Two sizes of tender were used: the 41 locomotives built during 1902–05 carried 3,250 gallons of water and six tons of coal; the 48 built during 1907–11 had the water capacity increased to 4,000 gallons.

The class was designed to haul heavy coal trains from the South Yorkshire Coalfield westwards to Manchester and Liverpool, and eastwards to the ports at Grimsby and Immingham; until 1911 they also worked southwards to the marshalling yards at Woodford Halse. For this purpose, they were allocated to the locomotive depots at Annesley, Gorton, Grimsby, Keadby, Mexborough, Sheffield and Staveley. After the Lancashire, Derbyshire and East Coast Railway (LDECR) amalgamated with the GCR in 1907, some were sent to the former LD&ECR depots at Langwith and Tuxford. Fifteen were loaned to the Railway Operating Division from April–May 1917 and sent to France; they were returned to the GCR in April–July 1919.
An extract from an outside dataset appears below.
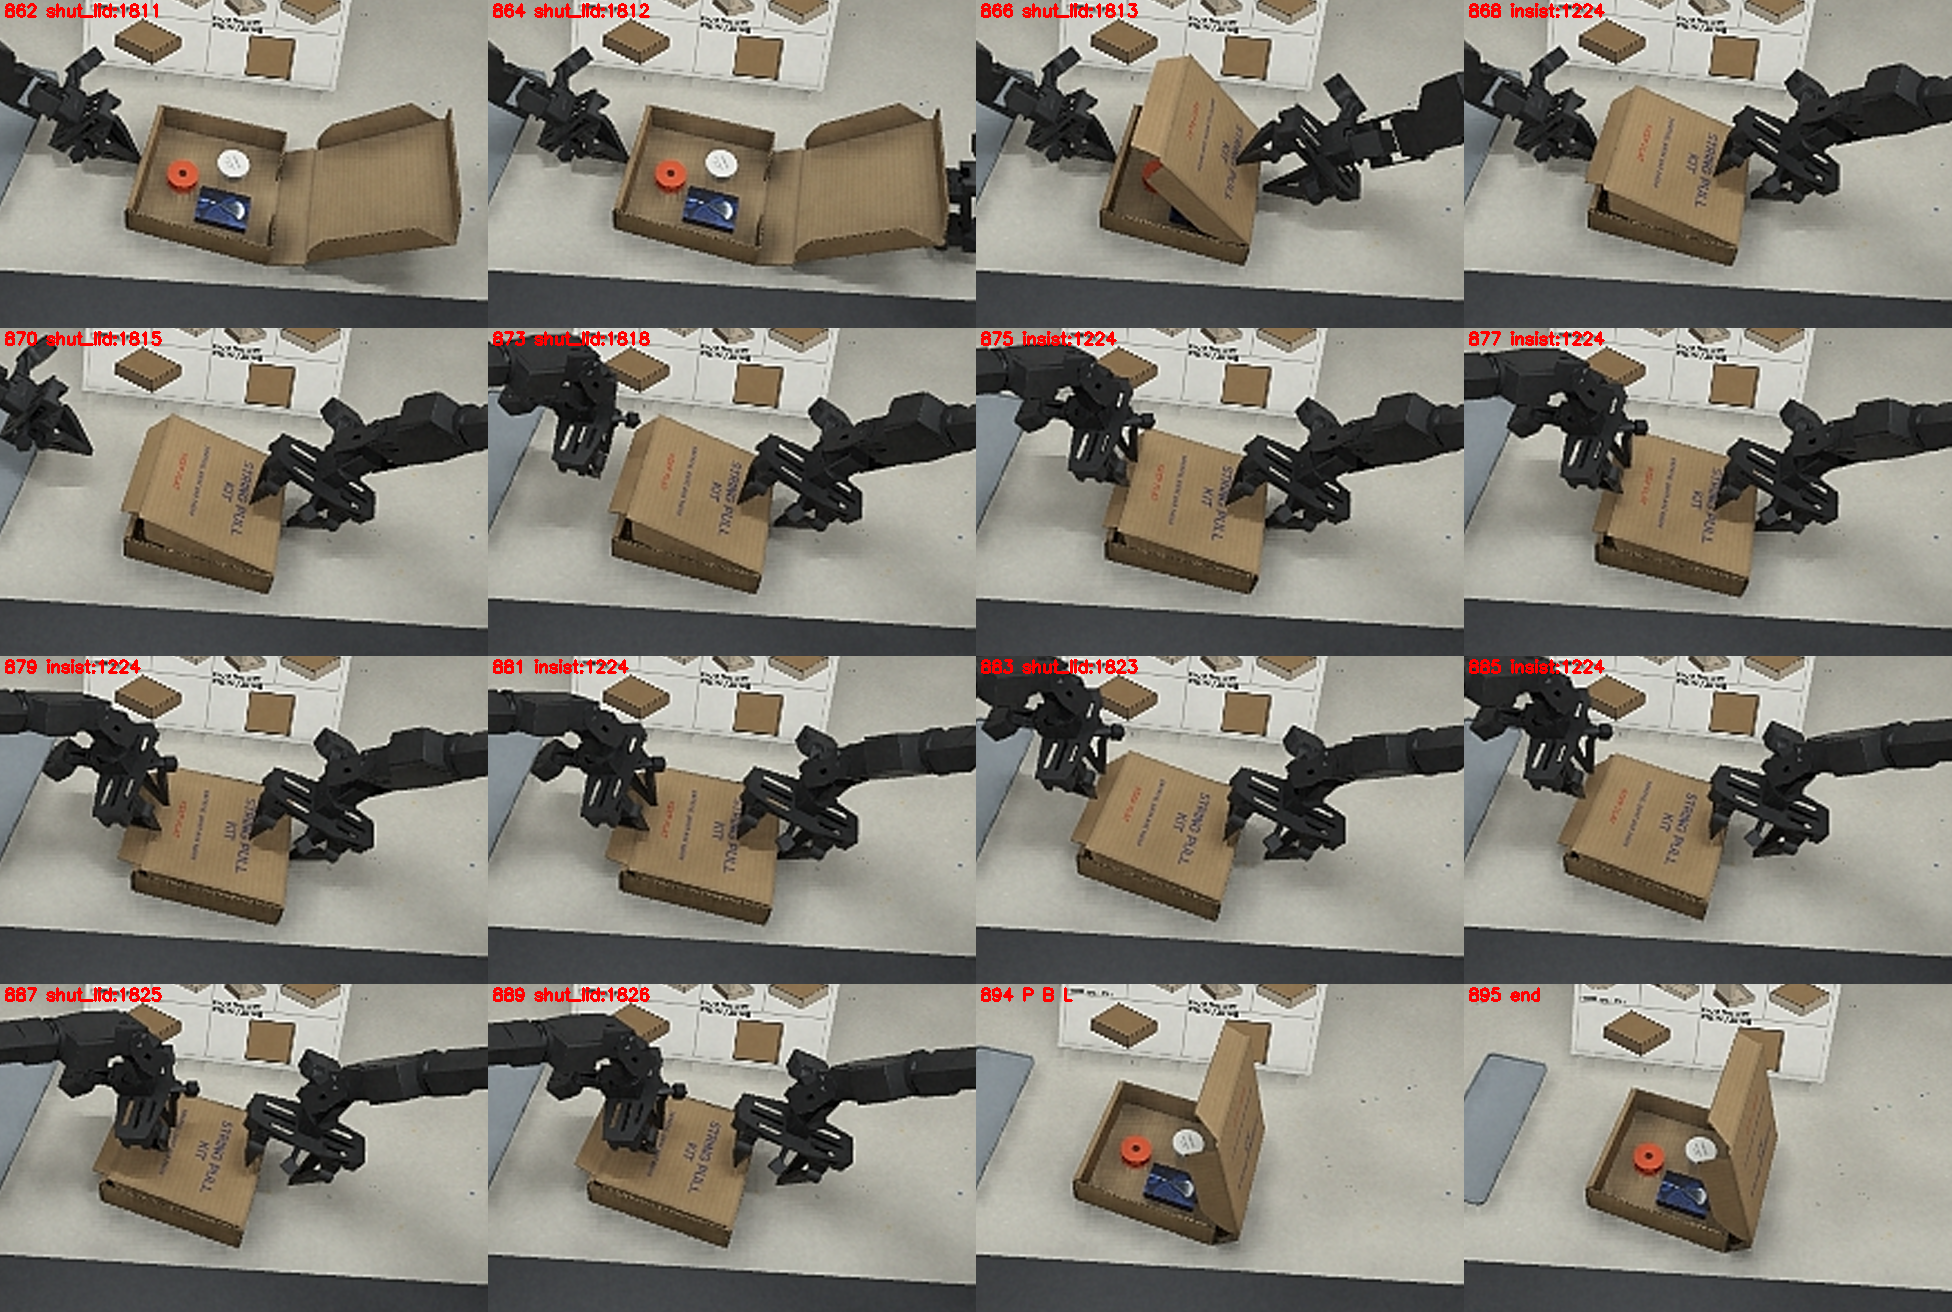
All were inherited by the LNER at the start of 1923, which classified them as Class Q4 and the GCR numbers were increased by 5000 during 1924–27. Following the Grouping, the LNER redeployed some of class Q4 to former Great Northern Railway (GNR) and Great Eastern Railway depots, such as Ardsley, Bradford, Doncaster, March and Retford. The locomotives as built were too tall to run over some LNER lines outside the former GCR territory, so reduced height chimneys and domes were fitted, and the whistles moved lower down, in order that the overall height could be brought below 13 feet and so clear the loading gauge of the former GNR. The LNER carried out other modifications too: besides the continued fitment of 21-inch cylinders and piston valves and the fitment (or removal) of superheaters, all of the 3,250-gallon tenders were replaced by 4,000-gallon tenders from other former GCR locomotives – this process was completed in 1930, although a few locomotives ran with the smaller tenders temporarily. Variants were dealt with through class parts, but these were occasionally revised.

Class parts
| Period | Class Q4/1 | Class Q4/2 | Class Q4/3 | Class Q4/4 |
| 1923 – December 1924 | 3,250 gallon tender | 4,000 gallon tender | — | — |
| December 1924 – December 1928 | Overall height more than 13 feet | Overall height less than 13 feet | — |
| December 1928 – December 1943 | Over 13 feet, 4,000 gallon tender | Under 13 feet, 4,000 gallon tender | Over 13 feet, 3,250 gallon tender | Under 13 feet, 3,250 gallon tender |
| December 1943 on | Saturated boiler | Superheated boiler | — | — |

Withdrawal began in 1934; 41 had been withdrawn by January 1940 when withdrawals stopped due to World War 2. Between 1942 and 1945, 13 locomotives were rebuilt by Edward Thompson to 0-8-0T and reclassified Class Q1; in 1943, after four had been dealt with, the LNER renumbering scheme was prepared. Under this, the remaining 44 class Q4 locomotives were to become nos. 3200–43, but before this could be implemented, one more had been withdrawn and nine more rebuilt to Q1, leaving 34 to be renumbered during 1946. All of these survived to be nationalised at the start of 1948; but only 17 received British Railways numbers, being the 1946 LNER numbers increased by 60000. The last were withdrawn in 1951.